- The Amazing Spider-Man #96 (May 1971), cover art by Gil Kane.
- Publisher: Marvel Comics
- Publication date: May – July 1971
- Genre: Superhero;
- Title(s): The Amazing Spider-Man #96–98
- Main characters: Spider-Man; Green Goblin; Harry Osborn;

Creative team
- Writer: Stan Lee
- Artists: Gil Kane; John Romita Sr.; Frank Giacoia;

= Green Goblin Reborn! =

Marvel Comics storyline

"Green Goblin Reborn!" is a 1971 comic book story arc published by Marvel Comics in The Amazing Spider-Man #96–98. It was written by Stan Lee and illustrated by Gil Kane, John Romita Sr., and Frank Giacoia. The story follows the superhero Spider-Man fighting against his arch enemy, the Green Goblin, while his best friend Harry Osborn begins abusing drugs.
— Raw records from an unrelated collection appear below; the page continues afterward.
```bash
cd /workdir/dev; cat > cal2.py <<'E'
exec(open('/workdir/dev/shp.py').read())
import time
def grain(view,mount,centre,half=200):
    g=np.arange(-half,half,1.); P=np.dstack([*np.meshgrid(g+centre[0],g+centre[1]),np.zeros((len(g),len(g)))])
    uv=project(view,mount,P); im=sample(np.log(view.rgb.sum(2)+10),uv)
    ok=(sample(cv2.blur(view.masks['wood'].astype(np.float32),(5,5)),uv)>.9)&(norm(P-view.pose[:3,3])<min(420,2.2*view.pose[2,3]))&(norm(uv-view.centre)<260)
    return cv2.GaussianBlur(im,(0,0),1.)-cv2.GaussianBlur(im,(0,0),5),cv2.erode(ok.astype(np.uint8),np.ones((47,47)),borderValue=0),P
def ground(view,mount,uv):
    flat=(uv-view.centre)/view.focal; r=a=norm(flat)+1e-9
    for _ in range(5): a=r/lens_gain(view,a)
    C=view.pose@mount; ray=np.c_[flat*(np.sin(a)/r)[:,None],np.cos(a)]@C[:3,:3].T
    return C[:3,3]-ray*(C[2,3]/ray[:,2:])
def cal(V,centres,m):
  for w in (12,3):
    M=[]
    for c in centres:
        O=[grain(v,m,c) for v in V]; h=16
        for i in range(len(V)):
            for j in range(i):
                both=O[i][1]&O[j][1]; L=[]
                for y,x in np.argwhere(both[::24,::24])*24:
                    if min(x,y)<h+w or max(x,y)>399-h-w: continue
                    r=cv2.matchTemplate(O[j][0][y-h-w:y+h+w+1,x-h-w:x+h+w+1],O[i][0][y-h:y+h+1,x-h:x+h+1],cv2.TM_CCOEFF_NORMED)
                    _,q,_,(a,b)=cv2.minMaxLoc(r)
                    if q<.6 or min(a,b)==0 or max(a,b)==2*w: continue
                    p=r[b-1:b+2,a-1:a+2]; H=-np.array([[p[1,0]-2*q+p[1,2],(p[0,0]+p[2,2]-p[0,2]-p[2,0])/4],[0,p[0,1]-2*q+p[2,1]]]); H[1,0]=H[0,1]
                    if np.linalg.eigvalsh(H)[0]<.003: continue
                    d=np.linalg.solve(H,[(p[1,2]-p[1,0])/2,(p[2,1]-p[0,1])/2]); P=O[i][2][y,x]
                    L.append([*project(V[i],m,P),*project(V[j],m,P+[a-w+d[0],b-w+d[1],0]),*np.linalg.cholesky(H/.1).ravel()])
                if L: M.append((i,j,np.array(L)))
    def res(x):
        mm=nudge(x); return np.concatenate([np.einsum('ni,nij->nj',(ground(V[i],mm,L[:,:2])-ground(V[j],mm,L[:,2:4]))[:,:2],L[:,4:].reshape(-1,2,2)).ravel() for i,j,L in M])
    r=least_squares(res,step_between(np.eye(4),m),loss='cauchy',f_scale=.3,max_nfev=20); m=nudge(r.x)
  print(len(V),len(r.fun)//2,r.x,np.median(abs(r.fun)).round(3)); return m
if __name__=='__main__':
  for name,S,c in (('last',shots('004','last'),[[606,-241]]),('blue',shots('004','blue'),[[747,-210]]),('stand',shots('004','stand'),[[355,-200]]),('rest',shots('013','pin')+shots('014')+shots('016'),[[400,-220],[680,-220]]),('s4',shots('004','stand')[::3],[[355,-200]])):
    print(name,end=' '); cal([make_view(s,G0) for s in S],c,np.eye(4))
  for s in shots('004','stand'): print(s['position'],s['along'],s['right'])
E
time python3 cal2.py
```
Lee wrote "Green Goblin Reborn!" after the Department of Health, Education and Welfare contacted Marvel Comics about doing an anti-drug story. The Comics Code Authority (CCA), the industry's regulatory body, refused to approve the story's sale because of a strict rule against depiction of drug use. Marvel Comics published the story and retailers carried it, ignoring the lack of approval, prompting the CCA to loosen its restrictions for future publications. The story was well-received and brought positive press coverage to Marvel Comics.

==Plot==
The Amazing Spider-Man #96: "And Now, The Goblin" begins with Peter Parker, the superhero Spider-Man, reminiscing on Norman Osborn, the father of his best friend Harry Osborn. Norman is secretly a supervillain called the Green Goblin and, prior to developing amnesia, was the only person who knew Spider-Man's secret identity. While patrolling the city as Spider-Man, Peter sees a drug-addled boy who believes he can fly. The boy jumps but Spider-Man catches him. The police provide aid while Spider-Man, currently a wanted fugitive, flees. After his patrol, Peter meets with Harry, Norman, and their other friends Mary Jane Watson and Randy Robertson to watch Mary Jane perform in a play. Randy, having seen the drug-addled boy earlier in the day, starts an argument with Norman about how he should use his influence as a wealthy businessman to fight drug abuse. After the show, Norman has a strong impulse to break into a locked room; there, he finds hidden Green Goblin equipment and regains his memories. Peter investigates when his spider sense warns him of danger, and he finds the Green Goblin.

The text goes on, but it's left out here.